The treatment of some leukaemias and lymphomas requires the use of high-dose chemotherapy, and total body irradiation. This treatment ablates the bone marrow, and hence the body's ability to recover and repopulate the blood. For this reason, bone marrow, or peripheral blood stem cell harvesting is carried out before the ablative part of the therapy, to enable "rescue" after the treatment has been given. This is known as autologous stem cell transplantation.
Targeted therapies
Targeted therapy, which first became available in the late 1990s, has had a significant impact in the treatment of some types of cancer, and is a very active research area. This constitutes the use of agents specific for the deregulated proteins of cancer cells. Small molecule drugs are targeted therapy drugs that are generally inhibitors of enzymatic domains on mutated, overexpressed, or otherwise critical proteins within the cancer cell. Prominent examples are the tyrosine kinase inhibitors imatinib and gefitinib.Monoclonal antibody therapy is another strategy in which the therapeutic agent is an antibody which specifically binds to a protein on the surface of the cancer cells. Examples include the anti-HER2/neu antibody trastuzumab used in breast cancer, and the anti-CD20 antibody rituximab, used in a variety of B-cell malignancies.
Targeted therapy can also involve small peptides as "homing devices" which can bind to cell surface receptors or affected extracellular matrix surrounding the tumor. Radionuclides which are attached to these peptides eventually kill the cancer cell if the nuclide decays in the vicinity of the cell. Especially oligo- or multimers of these binding motifs are of great interest, since this can lead to enhanced tumor specificity and avidity.

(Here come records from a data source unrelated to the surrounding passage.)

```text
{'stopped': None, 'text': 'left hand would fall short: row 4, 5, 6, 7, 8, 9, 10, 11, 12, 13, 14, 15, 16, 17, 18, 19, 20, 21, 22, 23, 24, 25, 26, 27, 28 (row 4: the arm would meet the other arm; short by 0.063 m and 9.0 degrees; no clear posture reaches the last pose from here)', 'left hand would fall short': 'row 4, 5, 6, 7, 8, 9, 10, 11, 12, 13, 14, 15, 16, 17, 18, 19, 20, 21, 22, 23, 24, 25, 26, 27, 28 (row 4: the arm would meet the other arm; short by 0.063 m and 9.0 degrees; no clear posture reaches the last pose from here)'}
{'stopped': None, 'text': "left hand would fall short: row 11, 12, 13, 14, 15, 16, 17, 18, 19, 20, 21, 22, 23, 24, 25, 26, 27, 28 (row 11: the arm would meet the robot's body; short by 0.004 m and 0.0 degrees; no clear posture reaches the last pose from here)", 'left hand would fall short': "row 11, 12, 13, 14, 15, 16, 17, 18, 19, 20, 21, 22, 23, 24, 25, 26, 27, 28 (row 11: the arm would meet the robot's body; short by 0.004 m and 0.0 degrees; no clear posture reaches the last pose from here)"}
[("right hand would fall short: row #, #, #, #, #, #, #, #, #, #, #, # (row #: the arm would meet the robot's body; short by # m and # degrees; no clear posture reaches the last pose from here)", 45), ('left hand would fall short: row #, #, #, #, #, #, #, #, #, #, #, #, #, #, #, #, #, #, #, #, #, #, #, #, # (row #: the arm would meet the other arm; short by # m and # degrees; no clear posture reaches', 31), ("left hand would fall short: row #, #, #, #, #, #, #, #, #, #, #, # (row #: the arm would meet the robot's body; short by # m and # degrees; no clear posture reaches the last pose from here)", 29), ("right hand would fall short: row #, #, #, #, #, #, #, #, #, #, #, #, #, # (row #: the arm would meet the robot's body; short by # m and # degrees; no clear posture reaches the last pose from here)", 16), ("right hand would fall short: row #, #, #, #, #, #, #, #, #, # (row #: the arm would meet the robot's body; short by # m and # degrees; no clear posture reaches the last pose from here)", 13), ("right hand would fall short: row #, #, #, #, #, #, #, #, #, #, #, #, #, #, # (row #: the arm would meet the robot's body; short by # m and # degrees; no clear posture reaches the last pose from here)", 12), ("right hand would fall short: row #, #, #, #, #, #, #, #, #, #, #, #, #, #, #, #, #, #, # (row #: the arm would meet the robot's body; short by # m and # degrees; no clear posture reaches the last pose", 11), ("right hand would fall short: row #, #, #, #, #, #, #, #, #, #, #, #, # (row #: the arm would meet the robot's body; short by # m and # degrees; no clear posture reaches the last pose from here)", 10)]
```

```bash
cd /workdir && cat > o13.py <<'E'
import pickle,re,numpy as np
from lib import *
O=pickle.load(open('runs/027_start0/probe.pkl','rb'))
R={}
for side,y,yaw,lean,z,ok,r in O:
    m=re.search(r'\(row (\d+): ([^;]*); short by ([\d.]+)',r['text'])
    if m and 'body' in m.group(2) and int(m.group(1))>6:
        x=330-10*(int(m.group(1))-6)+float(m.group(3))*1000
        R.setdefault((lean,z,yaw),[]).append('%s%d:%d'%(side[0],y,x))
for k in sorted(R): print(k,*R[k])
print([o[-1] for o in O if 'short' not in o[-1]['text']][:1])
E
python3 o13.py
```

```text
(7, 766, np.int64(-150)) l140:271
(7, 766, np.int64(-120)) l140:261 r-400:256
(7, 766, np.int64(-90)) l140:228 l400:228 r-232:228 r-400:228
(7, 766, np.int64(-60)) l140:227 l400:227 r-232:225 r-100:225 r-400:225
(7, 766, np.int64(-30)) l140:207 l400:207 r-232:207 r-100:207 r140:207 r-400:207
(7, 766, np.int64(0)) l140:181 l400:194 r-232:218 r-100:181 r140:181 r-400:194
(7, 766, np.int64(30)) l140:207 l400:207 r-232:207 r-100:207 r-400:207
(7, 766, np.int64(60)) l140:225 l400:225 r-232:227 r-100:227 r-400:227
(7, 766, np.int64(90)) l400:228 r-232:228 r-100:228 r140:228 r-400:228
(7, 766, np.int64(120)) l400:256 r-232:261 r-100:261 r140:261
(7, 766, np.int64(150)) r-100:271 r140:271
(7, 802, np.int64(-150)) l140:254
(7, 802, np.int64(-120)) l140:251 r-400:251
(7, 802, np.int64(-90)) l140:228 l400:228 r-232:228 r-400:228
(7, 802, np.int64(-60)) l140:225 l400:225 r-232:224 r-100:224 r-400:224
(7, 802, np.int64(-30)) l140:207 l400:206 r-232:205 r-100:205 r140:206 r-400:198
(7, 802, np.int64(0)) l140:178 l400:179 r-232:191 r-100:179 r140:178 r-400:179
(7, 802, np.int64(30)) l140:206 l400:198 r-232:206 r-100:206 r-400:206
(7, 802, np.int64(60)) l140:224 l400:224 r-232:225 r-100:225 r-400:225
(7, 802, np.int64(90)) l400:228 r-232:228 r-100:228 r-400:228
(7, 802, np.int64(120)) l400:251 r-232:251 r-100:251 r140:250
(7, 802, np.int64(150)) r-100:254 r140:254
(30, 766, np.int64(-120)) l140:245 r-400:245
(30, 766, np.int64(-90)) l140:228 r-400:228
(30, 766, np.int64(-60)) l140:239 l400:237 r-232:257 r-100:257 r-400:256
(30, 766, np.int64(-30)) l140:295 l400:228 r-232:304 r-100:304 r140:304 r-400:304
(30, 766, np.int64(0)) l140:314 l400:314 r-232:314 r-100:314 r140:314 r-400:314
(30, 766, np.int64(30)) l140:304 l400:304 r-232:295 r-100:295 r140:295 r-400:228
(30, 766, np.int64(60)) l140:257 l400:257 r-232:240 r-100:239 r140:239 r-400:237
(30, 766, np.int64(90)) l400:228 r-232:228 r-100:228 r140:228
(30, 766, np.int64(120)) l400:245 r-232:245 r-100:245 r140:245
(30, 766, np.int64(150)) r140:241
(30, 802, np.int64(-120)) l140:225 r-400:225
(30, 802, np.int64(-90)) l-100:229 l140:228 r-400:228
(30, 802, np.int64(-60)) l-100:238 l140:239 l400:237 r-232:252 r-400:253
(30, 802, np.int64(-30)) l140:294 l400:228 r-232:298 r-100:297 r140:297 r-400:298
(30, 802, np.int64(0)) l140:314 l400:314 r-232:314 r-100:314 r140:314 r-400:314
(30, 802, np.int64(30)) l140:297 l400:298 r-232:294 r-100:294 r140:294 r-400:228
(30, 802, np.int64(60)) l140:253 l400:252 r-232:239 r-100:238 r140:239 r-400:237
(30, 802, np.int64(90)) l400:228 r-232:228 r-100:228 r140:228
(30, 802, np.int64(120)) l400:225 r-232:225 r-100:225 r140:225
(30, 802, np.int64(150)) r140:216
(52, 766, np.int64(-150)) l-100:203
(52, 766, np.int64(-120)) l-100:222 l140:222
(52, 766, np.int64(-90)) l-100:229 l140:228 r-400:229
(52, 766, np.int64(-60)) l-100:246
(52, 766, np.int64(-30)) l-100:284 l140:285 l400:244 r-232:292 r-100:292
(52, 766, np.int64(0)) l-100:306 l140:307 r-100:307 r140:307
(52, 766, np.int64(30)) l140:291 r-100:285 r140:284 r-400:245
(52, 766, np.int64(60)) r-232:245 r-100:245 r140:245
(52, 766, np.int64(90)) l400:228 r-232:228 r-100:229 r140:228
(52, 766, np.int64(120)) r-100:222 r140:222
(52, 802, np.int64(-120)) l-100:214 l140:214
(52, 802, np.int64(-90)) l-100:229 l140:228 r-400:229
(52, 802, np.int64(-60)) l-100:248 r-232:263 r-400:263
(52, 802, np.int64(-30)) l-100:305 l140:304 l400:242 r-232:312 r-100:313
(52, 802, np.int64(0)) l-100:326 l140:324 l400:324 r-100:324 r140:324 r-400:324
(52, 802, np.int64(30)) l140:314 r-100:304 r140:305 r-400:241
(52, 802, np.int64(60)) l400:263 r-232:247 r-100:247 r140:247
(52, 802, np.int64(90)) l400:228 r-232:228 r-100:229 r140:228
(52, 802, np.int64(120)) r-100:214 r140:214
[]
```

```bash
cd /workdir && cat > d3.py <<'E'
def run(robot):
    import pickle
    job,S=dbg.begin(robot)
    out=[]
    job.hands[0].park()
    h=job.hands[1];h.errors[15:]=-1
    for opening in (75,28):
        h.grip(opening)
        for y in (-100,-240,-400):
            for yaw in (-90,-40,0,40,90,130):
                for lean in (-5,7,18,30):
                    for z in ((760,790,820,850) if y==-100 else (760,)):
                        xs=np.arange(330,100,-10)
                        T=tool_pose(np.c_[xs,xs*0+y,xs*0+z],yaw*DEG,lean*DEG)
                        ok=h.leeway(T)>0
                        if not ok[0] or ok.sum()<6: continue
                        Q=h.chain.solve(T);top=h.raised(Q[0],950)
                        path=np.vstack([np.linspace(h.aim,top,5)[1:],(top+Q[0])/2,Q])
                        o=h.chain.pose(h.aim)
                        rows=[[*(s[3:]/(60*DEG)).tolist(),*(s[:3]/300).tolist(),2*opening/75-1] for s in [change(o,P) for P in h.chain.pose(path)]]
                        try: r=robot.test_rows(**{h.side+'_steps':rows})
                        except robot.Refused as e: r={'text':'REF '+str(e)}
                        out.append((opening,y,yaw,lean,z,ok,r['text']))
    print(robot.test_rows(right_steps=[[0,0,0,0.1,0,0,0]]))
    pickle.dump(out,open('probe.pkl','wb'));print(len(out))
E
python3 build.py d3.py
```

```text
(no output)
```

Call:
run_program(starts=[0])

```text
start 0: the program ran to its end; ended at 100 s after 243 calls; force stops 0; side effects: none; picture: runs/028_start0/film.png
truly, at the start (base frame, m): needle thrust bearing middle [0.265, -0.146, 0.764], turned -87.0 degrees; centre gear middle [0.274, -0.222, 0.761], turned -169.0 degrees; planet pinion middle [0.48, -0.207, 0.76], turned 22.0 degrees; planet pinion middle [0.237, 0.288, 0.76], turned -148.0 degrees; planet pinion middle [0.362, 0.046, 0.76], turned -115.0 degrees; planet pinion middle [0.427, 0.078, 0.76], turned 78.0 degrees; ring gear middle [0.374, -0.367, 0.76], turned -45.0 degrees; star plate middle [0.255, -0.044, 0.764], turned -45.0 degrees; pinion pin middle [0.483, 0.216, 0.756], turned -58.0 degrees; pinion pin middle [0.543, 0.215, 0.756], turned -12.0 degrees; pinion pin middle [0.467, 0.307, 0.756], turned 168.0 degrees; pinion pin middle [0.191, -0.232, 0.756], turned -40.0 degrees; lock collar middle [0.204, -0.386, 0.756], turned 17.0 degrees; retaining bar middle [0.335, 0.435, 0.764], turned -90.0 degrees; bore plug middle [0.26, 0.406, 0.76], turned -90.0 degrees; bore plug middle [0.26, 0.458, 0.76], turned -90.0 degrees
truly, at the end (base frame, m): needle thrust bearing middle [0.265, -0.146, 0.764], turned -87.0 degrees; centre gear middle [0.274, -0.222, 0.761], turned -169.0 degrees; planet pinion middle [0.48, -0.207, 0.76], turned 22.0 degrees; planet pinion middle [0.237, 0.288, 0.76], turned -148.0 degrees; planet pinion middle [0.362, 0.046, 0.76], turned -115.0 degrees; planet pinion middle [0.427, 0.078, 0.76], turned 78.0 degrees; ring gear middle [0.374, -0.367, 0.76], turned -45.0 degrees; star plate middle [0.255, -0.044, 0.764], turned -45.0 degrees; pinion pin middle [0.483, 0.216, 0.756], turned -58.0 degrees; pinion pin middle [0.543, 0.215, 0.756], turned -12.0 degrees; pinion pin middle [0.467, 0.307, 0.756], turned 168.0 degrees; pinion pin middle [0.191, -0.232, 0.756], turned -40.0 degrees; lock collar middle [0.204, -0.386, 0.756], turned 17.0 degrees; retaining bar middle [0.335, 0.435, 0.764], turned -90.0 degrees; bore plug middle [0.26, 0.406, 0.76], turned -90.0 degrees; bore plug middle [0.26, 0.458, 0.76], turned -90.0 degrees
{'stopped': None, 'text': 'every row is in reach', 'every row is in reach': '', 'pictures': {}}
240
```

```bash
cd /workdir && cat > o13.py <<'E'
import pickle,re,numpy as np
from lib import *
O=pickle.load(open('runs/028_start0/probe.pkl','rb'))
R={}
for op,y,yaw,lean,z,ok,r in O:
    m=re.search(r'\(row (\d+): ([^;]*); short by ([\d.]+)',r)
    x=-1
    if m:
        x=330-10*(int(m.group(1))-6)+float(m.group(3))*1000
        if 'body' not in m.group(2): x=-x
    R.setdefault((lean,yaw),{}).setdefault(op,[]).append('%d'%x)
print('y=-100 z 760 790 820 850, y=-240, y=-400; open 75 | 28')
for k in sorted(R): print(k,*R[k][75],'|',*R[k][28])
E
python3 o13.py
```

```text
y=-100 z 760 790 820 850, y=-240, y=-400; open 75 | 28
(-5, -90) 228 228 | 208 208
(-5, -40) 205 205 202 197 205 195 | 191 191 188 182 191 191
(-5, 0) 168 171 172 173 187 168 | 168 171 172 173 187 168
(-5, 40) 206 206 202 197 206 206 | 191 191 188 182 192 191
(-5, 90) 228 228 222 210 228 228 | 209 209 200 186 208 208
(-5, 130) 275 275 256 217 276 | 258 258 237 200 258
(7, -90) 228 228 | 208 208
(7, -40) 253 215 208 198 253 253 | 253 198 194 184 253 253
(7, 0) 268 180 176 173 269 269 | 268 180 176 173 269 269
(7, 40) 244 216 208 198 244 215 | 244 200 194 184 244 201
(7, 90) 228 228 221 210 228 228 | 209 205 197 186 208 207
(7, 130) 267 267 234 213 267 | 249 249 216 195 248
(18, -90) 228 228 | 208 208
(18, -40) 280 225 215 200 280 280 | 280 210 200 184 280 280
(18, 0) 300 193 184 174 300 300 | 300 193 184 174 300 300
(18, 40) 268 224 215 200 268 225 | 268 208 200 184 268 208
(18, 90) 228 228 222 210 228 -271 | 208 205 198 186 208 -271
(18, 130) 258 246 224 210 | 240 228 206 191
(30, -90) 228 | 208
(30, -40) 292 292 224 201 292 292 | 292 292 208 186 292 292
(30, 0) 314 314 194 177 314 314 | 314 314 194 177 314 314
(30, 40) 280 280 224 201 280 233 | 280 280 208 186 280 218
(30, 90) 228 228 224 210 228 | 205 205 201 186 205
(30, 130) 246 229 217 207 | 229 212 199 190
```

Photodynamic therapy is a ternary treatment for cancer involving a photosensitizer, tissue oxygen, and light. PDT can be used as treatment for basal cell carcinoma or lung cancer; PDT can also be useful in removing traces of malignant tissue after surgical removal of large tumors. In February 2019, medical scientists announced that iridium attached to albumin, creating a photosensitized molecule, can penetrate cancer cells and, after being irradiated with light, destroy the cancer cells.
High-energy therapeutic ultrasound could increase higher-density anti-cancer drug load and nanomedicines to target tumor sites by 20x fold higher than traditional target cancer therapy.
Targeted therapies under pre-clinical development as potential cancer treatments include morpholino splice switching oligonucleotides, which induce ERG exon skipping in prostate cancer models, multitargeted kinase inhibitors that inhibit the PI3K with other pathways including MEK and PIM, and inhibitors of NF-κB in models of chemotherapy resistance.
Another approach to targeted therapy involves simultaneously targeting multiple genes implicated in cancer development. For example, concurrent targeting of Integrin β3 and IGF-1R genes in breast cancer has demonstrated significant downregulation of both genes in vitro, as well as induction of programmed cell death in cancer cells.
A systematic review published in the U.K. Cochrane database found that targeted therapies significantly improve progression-free survival by 35 to 40% in metastatic or relapsed cancer. While the research points to promising clinical outcomes, there is still limited evidence on the long-term effects of targeted therapies in terms of overall survival, quality of life, and severe adverse events.